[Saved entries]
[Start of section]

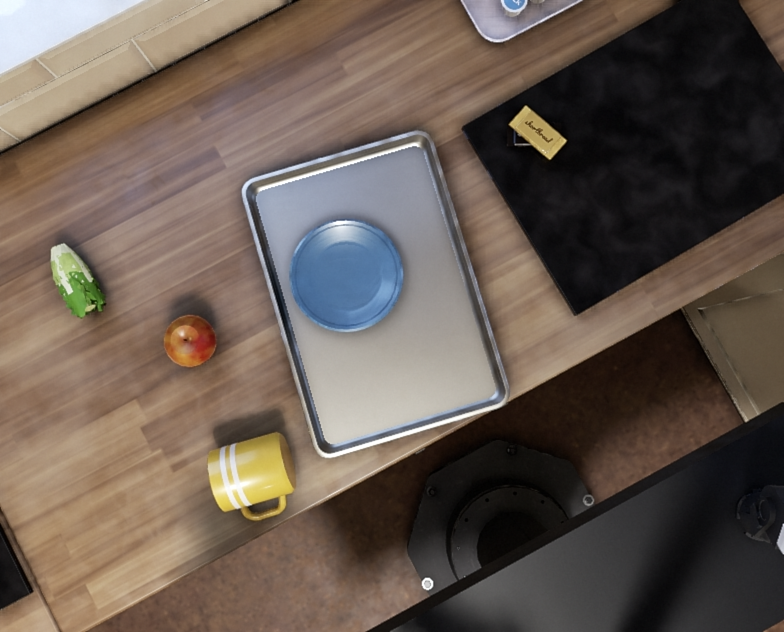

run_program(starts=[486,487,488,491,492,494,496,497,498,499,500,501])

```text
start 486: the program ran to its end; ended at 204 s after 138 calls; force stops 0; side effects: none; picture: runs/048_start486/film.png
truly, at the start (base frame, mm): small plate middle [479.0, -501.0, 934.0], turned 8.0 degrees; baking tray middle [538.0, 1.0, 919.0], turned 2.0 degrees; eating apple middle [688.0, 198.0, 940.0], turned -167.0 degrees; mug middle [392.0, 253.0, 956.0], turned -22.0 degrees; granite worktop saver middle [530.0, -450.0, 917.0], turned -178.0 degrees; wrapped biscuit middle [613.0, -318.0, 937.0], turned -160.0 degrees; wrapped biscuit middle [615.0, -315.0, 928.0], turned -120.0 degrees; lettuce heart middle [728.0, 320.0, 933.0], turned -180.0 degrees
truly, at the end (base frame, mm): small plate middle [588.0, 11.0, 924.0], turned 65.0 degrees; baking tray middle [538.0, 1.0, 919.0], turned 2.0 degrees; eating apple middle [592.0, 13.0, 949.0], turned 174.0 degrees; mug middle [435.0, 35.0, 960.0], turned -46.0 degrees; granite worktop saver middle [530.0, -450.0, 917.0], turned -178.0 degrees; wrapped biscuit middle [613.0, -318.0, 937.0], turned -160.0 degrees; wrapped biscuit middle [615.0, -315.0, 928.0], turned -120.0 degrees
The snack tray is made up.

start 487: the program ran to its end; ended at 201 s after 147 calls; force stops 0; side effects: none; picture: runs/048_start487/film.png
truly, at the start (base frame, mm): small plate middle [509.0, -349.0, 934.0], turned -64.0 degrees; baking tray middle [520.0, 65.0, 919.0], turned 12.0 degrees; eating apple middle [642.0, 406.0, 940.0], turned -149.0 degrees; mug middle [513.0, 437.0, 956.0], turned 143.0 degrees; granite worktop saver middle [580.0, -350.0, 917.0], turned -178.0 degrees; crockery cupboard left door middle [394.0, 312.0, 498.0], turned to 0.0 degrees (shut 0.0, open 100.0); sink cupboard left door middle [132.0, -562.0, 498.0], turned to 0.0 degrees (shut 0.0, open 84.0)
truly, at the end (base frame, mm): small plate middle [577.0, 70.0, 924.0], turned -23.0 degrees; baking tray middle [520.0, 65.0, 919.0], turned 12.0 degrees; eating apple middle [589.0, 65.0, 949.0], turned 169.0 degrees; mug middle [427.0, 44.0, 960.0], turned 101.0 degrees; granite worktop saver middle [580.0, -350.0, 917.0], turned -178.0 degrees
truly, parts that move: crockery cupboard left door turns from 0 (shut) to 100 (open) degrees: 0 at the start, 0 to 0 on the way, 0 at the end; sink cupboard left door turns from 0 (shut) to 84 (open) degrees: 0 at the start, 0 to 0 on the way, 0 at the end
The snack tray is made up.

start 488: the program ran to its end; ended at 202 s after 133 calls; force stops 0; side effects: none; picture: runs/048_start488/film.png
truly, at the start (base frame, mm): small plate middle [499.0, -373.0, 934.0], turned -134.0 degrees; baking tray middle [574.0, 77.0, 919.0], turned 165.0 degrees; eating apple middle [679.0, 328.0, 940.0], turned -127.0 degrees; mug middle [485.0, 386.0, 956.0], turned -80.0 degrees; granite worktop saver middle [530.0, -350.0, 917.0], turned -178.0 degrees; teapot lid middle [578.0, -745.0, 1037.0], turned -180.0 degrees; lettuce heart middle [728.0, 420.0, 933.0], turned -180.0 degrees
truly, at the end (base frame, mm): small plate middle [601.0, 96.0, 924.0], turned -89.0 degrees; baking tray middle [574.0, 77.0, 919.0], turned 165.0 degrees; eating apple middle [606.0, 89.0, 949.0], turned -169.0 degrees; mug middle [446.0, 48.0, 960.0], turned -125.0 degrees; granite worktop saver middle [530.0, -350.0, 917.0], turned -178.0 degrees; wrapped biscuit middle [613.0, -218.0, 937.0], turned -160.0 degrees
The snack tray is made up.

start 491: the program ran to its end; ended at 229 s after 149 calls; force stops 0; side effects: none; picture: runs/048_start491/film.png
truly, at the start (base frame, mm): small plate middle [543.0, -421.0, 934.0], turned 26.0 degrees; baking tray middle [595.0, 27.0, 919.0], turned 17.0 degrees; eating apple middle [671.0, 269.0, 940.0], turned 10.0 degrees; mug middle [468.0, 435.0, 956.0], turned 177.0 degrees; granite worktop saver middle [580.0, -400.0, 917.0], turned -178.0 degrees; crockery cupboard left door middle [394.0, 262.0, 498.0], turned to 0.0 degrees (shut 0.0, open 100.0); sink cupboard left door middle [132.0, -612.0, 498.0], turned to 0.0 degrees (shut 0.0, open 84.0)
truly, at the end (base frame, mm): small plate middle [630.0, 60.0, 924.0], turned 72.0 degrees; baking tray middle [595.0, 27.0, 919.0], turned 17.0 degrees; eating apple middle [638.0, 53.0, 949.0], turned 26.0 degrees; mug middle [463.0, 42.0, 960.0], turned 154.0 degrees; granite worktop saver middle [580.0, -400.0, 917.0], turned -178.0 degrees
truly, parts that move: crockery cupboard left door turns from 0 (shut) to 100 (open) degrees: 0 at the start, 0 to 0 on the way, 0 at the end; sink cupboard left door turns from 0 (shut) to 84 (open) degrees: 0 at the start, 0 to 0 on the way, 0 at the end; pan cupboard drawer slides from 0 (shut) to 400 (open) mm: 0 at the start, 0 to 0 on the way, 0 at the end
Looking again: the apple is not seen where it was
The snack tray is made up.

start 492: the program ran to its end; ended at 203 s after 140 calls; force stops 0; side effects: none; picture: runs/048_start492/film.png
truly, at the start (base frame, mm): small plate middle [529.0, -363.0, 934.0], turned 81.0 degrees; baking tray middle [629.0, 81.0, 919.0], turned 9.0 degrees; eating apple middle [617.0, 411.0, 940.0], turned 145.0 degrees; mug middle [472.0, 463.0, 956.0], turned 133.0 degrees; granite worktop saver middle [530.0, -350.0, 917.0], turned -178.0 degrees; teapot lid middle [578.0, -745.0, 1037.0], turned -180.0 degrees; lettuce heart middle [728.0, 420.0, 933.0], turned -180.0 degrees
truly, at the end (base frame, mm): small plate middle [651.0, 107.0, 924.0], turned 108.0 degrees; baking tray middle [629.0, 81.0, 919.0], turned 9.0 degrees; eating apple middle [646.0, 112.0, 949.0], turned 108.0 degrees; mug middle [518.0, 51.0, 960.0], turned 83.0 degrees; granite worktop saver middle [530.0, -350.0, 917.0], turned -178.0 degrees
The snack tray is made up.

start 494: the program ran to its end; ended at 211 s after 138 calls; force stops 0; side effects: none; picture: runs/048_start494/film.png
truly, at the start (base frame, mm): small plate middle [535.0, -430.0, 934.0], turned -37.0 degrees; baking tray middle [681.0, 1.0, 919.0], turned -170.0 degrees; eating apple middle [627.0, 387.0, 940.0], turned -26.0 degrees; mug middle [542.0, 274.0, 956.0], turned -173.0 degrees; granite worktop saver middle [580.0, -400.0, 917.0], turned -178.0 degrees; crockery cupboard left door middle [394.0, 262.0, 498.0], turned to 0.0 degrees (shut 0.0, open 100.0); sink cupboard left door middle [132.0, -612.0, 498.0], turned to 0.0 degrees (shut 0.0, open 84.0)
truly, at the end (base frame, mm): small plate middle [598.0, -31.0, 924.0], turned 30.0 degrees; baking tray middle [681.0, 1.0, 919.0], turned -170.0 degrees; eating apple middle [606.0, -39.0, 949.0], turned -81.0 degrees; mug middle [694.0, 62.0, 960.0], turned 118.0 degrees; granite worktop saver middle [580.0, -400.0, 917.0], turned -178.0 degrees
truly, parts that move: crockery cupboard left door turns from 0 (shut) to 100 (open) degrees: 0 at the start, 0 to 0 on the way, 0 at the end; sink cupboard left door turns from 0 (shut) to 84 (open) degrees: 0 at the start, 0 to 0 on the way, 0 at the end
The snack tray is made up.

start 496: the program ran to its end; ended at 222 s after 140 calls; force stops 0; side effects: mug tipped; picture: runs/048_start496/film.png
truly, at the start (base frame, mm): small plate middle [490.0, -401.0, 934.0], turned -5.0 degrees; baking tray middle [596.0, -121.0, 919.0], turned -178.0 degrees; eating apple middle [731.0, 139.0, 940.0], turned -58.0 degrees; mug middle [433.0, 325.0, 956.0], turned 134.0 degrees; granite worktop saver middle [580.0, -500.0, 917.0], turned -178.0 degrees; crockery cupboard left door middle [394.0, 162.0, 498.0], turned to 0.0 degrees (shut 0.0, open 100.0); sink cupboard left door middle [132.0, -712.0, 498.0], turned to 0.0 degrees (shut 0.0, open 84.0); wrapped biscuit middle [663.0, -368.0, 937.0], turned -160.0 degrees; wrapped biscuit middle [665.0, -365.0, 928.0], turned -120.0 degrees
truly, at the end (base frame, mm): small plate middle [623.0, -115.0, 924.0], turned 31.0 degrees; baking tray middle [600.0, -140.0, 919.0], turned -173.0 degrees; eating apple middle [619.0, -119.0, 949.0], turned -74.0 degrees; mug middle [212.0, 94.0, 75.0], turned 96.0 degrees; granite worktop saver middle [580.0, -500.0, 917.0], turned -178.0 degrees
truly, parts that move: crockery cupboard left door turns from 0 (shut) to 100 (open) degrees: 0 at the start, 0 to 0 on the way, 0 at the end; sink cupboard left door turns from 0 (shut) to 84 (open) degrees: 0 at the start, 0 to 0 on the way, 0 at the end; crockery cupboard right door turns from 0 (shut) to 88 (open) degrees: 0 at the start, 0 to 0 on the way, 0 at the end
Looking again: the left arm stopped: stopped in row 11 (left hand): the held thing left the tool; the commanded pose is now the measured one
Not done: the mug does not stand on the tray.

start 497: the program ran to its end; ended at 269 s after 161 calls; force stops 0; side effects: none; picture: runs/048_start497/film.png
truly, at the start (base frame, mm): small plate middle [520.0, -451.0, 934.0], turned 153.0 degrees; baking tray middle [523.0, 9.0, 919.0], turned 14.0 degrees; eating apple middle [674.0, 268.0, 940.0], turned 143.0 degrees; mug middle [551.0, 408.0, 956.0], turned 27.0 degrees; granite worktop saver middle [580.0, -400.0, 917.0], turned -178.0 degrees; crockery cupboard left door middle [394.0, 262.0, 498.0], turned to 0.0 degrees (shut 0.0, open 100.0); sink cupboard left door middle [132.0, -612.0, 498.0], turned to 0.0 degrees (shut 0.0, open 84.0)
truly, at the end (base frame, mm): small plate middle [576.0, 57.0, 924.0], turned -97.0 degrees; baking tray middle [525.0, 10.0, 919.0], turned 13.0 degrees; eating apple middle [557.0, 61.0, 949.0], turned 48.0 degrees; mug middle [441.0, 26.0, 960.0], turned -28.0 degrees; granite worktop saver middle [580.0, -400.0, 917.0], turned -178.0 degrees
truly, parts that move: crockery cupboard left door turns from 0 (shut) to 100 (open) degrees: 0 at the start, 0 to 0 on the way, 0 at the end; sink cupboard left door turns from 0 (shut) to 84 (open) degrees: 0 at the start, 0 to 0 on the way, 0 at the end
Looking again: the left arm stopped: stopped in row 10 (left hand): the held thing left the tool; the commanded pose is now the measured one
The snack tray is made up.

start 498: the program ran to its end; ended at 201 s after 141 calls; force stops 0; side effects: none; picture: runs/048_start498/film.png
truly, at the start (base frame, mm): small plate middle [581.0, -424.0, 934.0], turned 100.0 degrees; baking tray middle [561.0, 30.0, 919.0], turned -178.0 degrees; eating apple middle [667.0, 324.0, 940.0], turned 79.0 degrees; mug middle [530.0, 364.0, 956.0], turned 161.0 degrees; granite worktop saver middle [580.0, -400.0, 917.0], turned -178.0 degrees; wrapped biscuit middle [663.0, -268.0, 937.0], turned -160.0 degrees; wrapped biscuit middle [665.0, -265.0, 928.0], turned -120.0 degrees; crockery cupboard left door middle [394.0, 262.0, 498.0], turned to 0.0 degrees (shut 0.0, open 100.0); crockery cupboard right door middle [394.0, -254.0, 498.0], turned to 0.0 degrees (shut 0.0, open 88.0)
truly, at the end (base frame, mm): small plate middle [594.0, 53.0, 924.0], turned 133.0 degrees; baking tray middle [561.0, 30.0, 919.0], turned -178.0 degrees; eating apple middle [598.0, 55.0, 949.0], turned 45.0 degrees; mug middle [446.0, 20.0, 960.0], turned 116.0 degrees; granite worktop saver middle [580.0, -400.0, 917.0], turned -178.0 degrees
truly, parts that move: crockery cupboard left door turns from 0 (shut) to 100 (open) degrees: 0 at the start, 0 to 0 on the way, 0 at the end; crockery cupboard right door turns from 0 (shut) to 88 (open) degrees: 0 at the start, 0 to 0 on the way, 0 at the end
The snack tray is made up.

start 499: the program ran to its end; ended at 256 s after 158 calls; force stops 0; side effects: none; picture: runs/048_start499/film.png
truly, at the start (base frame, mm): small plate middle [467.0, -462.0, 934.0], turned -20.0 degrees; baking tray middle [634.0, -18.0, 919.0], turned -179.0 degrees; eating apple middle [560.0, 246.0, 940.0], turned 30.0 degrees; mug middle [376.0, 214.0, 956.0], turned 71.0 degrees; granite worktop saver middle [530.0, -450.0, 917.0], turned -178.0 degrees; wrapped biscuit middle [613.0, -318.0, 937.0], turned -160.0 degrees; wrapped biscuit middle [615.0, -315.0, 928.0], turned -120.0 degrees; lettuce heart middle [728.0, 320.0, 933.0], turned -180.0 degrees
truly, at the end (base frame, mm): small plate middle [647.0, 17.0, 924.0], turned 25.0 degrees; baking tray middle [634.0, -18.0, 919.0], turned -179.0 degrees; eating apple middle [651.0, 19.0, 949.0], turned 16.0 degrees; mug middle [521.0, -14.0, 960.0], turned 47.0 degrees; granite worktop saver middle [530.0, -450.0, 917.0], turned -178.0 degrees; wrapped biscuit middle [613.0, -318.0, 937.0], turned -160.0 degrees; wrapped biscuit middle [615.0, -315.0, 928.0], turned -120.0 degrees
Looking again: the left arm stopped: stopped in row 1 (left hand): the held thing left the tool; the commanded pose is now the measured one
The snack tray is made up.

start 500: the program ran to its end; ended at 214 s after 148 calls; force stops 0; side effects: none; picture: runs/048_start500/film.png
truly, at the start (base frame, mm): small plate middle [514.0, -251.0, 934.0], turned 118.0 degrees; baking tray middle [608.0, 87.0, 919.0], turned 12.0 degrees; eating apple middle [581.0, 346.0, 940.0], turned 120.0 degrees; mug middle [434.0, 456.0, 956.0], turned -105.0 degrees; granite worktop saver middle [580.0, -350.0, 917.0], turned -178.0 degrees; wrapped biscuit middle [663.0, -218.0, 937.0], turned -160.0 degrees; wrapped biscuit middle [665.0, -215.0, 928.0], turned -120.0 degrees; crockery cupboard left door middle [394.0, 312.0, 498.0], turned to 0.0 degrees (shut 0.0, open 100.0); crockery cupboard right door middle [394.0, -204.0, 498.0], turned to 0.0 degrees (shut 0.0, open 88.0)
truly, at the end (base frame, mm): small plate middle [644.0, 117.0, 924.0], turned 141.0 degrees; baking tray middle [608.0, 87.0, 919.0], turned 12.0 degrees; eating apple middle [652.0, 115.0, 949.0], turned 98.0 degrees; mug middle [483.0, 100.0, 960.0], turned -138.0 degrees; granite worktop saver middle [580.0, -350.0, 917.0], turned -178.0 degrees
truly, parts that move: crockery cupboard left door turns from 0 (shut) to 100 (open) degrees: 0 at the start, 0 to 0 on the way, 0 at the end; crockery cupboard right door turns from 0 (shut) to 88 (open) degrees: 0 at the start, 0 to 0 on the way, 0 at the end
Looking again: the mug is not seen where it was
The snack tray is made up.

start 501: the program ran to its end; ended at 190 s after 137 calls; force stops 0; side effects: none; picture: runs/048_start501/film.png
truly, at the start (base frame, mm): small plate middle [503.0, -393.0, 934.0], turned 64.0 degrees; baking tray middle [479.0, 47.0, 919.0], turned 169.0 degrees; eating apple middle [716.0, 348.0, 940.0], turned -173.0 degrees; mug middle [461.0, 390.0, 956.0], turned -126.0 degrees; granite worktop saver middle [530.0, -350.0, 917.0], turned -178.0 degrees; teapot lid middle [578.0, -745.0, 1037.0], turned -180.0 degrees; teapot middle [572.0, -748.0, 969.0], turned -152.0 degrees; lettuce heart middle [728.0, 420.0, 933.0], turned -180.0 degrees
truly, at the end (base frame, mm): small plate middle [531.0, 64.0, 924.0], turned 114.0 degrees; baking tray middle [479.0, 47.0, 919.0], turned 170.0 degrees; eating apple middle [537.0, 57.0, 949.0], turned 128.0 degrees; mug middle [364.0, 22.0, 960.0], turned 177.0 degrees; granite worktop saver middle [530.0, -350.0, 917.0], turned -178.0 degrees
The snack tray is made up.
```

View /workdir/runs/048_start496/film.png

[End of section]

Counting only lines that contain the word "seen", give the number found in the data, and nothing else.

2